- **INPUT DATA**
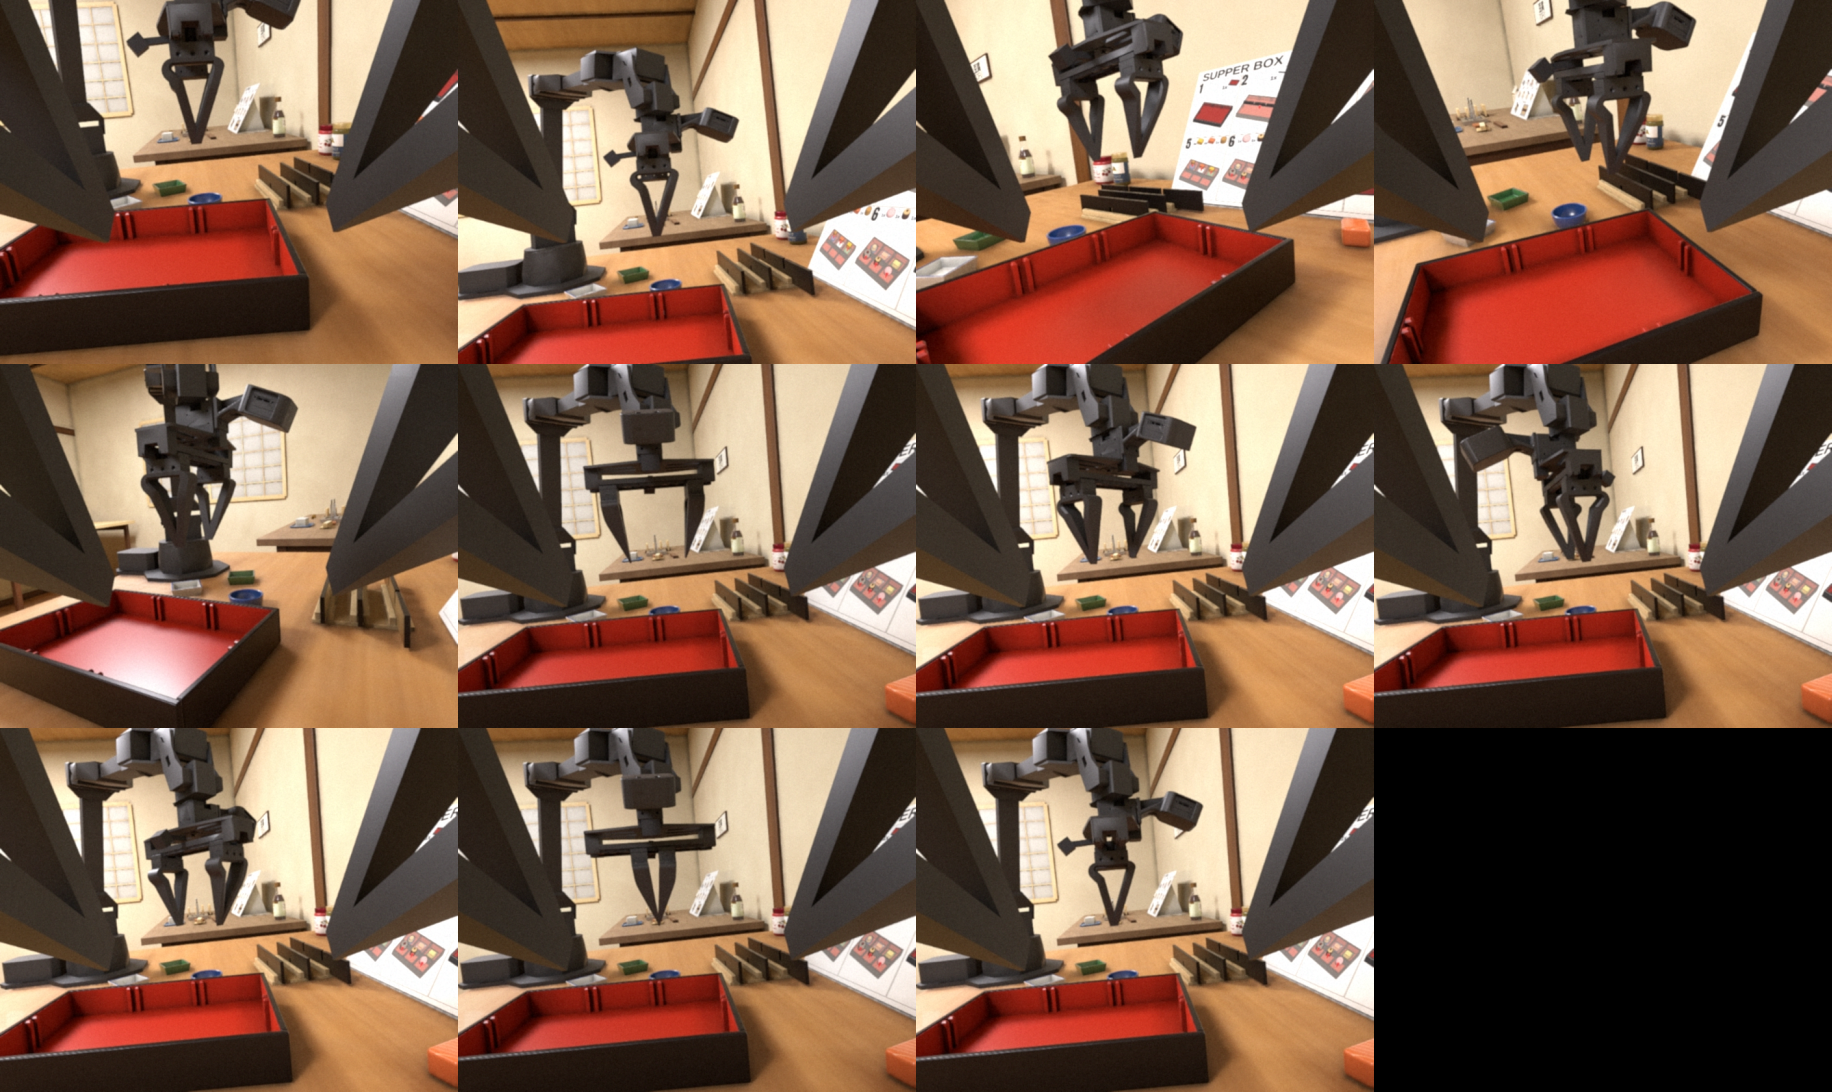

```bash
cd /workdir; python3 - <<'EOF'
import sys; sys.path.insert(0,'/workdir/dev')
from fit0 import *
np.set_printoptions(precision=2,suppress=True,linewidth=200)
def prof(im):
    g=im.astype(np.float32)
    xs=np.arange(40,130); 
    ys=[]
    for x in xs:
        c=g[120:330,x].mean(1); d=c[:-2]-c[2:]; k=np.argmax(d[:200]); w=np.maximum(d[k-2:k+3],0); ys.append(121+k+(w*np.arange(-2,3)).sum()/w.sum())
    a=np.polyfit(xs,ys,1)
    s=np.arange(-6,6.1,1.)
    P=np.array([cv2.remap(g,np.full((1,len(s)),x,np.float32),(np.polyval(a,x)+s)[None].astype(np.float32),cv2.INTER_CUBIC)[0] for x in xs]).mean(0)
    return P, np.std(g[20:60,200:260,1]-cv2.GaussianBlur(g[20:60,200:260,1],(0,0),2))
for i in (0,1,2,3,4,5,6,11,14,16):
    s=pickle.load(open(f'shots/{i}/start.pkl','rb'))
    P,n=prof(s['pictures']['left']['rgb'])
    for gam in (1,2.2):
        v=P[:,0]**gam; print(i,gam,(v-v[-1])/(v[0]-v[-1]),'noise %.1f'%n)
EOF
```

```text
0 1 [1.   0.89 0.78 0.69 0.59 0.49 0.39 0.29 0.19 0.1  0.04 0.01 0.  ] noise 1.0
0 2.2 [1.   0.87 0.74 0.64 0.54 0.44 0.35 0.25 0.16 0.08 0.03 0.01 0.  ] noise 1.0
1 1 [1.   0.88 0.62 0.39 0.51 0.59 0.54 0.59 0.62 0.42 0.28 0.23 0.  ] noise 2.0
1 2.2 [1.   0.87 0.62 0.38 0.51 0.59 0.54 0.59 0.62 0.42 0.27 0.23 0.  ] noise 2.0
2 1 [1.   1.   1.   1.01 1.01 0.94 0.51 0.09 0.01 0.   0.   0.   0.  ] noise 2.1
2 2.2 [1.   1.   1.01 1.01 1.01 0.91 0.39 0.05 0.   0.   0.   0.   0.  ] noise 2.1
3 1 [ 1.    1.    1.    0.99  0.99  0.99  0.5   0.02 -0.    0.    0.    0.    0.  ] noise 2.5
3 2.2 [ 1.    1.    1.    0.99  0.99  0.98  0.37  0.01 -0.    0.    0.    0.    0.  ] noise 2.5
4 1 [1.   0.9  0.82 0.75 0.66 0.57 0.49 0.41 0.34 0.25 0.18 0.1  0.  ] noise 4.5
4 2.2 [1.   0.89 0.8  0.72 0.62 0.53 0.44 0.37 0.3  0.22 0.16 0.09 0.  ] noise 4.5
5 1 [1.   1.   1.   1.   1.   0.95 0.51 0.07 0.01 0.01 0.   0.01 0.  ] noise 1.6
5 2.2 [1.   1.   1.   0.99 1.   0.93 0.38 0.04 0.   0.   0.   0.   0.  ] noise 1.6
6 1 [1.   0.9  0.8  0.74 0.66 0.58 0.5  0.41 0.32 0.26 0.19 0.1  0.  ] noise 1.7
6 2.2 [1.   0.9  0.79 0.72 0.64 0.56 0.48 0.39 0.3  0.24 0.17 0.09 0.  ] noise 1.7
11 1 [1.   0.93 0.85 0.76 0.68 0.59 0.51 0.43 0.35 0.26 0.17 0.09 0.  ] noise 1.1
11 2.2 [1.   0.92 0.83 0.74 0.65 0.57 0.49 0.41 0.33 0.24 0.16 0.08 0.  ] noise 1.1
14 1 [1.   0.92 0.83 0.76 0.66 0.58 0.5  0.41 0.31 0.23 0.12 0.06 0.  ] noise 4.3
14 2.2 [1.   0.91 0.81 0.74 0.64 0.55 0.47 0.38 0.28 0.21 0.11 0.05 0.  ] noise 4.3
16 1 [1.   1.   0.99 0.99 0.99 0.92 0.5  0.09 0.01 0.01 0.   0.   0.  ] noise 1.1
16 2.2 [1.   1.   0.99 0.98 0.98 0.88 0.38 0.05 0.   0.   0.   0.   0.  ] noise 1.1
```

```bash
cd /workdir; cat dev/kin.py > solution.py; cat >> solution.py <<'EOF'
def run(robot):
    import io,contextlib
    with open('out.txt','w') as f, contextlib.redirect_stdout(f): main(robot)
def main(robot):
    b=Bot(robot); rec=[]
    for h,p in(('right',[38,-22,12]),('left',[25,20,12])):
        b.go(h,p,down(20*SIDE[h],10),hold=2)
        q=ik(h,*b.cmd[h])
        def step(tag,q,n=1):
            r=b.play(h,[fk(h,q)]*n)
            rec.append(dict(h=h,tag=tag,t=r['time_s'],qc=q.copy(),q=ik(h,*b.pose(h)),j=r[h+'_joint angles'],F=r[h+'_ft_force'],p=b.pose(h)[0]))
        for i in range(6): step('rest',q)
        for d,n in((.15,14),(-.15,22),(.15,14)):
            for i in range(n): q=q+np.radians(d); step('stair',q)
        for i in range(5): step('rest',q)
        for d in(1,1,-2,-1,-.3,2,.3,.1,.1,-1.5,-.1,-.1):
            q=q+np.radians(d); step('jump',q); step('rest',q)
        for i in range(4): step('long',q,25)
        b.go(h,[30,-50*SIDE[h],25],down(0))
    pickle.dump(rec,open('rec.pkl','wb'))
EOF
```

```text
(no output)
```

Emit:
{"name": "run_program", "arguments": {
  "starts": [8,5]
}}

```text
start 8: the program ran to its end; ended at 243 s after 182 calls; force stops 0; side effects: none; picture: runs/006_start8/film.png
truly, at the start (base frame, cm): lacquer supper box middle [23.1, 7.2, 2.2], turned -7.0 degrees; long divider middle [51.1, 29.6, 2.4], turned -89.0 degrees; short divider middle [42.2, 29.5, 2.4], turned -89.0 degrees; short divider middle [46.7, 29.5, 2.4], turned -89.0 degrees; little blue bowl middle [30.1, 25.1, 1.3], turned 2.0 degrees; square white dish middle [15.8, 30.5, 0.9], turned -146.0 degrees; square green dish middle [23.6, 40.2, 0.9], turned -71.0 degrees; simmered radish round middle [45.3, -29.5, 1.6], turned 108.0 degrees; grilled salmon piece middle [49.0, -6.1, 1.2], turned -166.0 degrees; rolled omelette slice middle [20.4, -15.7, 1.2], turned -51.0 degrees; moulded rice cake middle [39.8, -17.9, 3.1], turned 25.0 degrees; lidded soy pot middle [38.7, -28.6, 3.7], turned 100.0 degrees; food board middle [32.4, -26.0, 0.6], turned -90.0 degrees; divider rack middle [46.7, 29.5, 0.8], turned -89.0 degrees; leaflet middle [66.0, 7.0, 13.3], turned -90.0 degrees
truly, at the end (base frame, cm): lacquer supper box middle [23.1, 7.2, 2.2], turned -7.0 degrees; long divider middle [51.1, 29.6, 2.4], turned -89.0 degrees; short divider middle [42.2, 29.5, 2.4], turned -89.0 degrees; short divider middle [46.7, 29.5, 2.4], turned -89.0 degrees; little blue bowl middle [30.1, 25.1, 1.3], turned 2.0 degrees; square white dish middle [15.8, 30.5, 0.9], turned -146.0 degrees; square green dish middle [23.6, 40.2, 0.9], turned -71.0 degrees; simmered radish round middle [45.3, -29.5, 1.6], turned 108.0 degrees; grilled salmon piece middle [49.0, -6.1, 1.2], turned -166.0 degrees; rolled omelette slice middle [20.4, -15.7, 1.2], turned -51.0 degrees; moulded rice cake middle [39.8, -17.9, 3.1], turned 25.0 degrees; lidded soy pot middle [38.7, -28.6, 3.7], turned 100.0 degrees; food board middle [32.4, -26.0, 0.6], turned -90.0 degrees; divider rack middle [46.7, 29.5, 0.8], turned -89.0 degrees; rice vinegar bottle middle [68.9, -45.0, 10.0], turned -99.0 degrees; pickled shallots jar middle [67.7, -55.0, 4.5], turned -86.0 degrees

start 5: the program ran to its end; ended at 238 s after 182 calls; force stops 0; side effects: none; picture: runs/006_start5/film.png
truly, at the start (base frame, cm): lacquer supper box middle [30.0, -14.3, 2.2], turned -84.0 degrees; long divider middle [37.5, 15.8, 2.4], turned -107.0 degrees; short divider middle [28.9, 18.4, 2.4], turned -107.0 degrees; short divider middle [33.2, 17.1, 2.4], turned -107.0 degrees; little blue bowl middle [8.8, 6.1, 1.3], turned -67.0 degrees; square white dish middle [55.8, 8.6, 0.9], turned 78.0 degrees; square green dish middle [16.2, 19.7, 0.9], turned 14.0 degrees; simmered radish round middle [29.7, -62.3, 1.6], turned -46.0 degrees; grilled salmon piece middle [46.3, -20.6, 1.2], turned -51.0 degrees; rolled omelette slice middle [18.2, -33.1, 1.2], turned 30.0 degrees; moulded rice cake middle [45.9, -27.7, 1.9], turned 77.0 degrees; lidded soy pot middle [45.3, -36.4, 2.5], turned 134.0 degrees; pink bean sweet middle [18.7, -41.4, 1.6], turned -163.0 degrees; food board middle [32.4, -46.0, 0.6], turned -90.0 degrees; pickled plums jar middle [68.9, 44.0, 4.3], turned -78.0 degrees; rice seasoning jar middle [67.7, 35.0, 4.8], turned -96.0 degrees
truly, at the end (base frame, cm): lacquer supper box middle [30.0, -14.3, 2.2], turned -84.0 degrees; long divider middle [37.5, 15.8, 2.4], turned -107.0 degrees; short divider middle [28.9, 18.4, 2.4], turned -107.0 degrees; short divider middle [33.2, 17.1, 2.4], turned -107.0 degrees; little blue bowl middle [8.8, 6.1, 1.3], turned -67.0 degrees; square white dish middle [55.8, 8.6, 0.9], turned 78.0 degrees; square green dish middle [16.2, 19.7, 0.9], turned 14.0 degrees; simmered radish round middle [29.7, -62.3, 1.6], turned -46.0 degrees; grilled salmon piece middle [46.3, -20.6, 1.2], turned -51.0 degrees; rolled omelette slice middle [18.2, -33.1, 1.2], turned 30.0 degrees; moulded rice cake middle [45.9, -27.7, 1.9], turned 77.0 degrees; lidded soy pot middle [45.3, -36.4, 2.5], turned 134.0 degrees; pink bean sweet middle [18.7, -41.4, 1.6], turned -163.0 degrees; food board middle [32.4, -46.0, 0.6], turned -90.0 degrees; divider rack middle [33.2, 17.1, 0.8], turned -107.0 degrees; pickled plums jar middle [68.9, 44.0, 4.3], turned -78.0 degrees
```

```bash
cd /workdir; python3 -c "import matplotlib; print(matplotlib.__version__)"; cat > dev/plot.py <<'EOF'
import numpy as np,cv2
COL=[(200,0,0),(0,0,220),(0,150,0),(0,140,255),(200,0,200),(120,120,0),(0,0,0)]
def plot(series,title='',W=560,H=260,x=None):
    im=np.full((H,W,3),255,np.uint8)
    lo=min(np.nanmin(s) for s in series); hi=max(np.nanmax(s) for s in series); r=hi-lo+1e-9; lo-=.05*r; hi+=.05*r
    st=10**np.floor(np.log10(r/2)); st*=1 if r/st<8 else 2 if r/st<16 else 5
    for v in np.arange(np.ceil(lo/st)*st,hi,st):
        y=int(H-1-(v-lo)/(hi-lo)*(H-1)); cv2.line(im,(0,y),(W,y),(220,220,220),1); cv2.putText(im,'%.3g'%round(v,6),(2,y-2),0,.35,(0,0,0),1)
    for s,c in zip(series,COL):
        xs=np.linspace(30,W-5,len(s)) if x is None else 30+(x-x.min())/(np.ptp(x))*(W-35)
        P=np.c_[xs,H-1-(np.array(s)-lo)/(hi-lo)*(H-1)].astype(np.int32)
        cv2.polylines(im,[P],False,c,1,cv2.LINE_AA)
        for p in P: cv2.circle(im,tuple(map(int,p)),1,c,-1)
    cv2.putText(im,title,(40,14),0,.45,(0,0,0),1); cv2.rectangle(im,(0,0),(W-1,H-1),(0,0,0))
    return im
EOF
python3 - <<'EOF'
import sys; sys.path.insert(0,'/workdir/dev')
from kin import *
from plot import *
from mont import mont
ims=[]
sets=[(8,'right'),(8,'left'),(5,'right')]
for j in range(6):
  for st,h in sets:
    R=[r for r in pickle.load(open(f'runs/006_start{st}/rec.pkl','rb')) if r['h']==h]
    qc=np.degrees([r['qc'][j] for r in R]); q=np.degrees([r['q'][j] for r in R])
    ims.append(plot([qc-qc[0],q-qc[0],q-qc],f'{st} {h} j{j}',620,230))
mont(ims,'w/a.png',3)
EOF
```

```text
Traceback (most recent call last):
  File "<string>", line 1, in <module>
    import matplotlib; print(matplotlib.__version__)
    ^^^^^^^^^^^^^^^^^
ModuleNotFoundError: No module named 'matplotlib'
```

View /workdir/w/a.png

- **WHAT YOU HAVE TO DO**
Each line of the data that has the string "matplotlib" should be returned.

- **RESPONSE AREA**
cd /workdir; python3 -c "import matplotlib; print(matplotlib.__version__)"; cat > dev/plot.py <<'EOF'
    import matplotlib; print(matplotlib.__version__)
ModuleNotFoundError: No module named 'matplotlib'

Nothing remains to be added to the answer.